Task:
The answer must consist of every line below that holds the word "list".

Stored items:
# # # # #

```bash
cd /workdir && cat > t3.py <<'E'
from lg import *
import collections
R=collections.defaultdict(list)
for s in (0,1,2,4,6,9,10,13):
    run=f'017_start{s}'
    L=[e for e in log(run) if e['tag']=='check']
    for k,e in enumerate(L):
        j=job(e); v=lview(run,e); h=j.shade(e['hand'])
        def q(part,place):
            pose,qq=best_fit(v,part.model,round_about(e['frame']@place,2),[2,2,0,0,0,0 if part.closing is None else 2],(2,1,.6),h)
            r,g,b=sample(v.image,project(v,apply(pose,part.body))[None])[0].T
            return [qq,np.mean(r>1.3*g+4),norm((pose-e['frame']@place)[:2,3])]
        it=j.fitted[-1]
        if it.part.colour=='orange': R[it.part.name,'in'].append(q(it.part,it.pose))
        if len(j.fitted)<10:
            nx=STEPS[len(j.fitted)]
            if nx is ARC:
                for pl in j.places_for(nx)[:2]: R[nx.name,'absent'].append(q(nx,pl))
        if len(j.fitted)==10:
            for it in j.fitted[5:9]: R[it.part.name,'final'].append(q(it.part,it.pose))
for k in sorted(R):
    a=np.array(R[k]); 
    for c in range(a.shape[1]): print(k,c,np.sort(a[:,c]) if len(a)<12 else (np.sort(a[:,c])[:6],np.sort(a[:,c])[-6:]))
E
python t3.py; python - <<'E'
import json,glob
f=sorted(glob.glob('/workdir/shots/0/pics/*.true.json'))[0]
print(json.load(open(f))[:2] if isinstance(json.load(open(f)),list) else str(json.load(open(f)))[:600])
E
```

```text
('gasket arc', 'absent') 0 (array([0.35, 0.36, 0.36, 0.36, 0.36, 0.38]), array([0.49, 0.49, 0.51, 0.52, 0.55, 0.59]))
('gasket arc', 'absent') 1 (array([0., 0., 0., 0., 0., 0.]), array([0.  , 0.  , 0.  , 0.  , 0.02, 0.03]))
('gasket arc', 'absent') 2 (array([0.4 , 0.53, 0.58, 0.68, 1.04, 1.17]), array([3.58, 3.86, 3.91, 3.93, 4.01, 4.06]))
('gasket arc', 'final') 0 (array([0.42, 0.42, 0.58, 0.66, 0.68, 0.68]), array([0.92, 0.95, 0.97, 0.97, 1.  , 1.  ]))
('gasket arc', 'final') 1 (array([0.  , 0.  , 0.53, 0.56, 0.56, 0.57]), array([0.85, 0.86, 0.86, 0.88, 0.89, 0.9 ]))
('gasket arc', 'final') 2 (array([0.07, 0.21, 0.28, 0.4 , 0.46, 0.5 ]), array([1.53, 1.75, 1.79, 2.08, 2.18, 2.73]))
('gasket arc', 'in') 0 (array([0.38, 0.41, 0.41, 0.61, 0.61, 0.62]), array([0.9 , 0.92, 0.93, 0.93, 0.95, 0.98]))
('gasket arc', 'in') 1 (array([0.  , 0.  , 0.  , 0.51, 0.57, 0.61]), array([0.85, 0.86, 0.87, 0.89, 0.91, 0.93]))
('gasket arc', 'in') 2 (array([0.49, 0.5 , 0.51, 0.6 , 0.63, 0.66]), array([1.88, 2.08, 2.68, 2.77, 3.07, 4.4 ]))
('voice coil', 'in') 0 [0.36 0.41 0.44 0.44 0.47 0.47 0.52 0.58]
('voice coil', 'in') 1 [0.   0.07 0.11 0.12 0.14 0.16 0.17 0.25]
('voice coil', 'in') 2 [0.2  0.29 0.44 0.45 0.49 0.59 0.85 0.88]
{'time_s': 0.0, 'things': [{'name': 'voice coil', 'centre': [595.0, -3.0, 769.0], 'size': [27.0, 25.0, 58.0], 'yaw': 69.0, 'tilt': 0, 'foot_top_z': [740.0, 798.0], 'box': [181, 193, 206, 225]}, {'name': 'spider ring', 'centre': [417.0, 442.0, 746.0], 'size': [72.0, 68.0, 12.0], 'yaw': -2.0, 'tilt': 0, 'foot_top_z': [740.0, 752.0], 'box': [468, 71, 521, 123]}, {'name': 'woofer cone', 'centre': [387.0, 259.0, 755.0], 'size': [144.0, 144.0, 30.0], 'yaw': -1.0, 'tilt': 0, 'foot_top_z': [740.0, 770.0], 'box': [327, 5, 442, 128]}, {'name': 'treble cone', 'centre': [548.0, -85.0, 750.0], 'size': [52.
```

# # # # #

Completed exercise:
R=collections.defaultdict(list)
print(json.load(open(f))[:2] if isinstance(json.load(open(f)),list) else str(json.load(open(f)))[:600])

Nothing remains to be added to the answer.